As the situation has deteriorated, support for the government has fallen, with many blaming it for lack of preparation and investment in spare capacity, as well as poor communication.
“Without electricity, without water, without employment, without justice and without security, Ecuador is trapped in a multidimensional crisis,” said Leonidas Iza, president of the Confederation of Indigenous Nationalities of Ecuador. “The energy crisis is a direct consequence of the lack of competent governance. There is no planning in any sector of the State, which has left the small productive sector on the verge of collapse.”
The executive president of the Chamber of Industries and Production (CIP), María Paz Jervis, was no less critical, blasting “the lack of information and contradictions of the national government in this energy crisis that the country is going through.”
It is against this rather grim backdrop that Ecuador appears poised to reopen its doors to US military bases — and possibly bases belonging to other foreign powers. Like Milei’s Argentina, as the economy screams louder and louder, Noboa’s Ecuador cosies up closer and closer to the US, its NATO allies and Israel, while the IMF nods along approvingly at another economic wasteland it has helped to create.
As People’s Digest reports, many voices have already been raised against Noboa’s decision to bring back US bases.
Some say that the decision, supposedly made to combat drug trafficking, actually conceals a total submission of the Noboa government to US geopolitical interests.
Correista Andrés Arauz, former presidential candidate, wrote on X:
“The base that the US wants is not in Manta, it is in San Cristobal, Galapagos. They are already there, but now they need to deploy all kinds of weapons of war: planes, ships, and nuclear submarines. But it is not to fight drug trafficking or to help us fight organized crime. We all know that if the US wanted to fight drug trafficking it would do it by reducing consumption, resolving internal complicity with drug dealers, regulating arms manufacturers, and confronting corruption in US ports and customs (or where do they think the drugs come in?). They need that base for World War III against China, as part of their strategy to control the Pacific.
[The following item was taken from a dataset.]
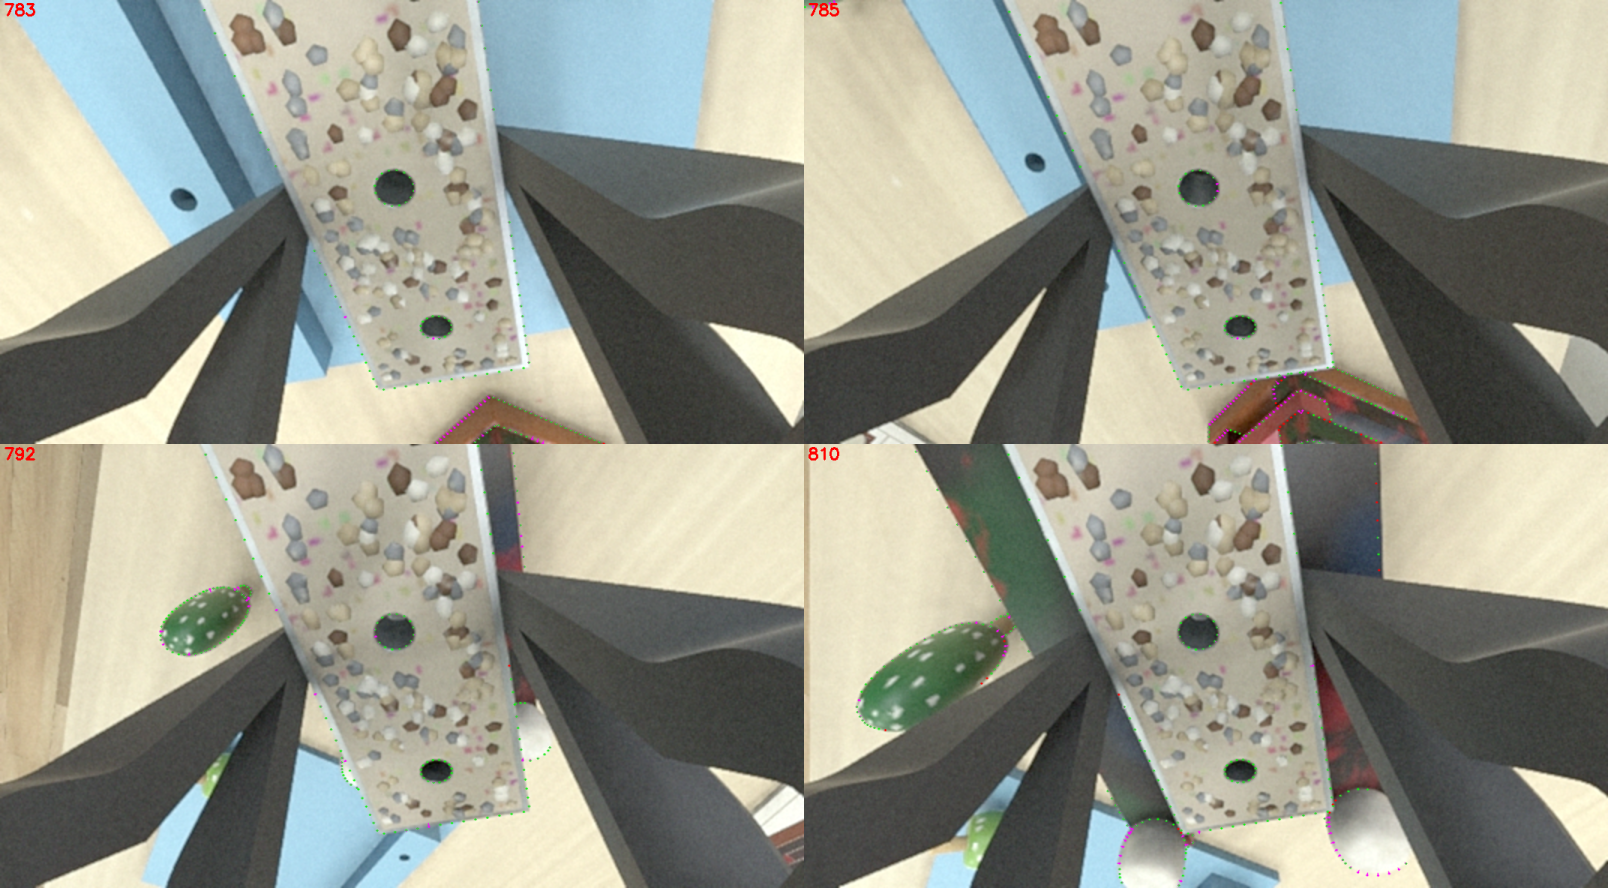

The US already had its military base in Baltra, Galapagos during World War II, for precisely the same reasons.”
Through painful personal experience, many of Ecuador’s neighbours know full well what new US military bases in the region augers.
“Admitting foreign military bases in the territories of countries of our America represents a threat to the peace and stability of the entire region, undermining the agreements of peaceful coexistence between states,” said the Bolivarian Alliance for the Peoples of Our America (ALBA) led by former Venezuelan foreign minister Jorge Arreaza. In a statement, ALBA denounced how the “fight against drug trafficking and transnational organized crime” was being used as “a pretext to open the way for interference in the internal affairs of states.”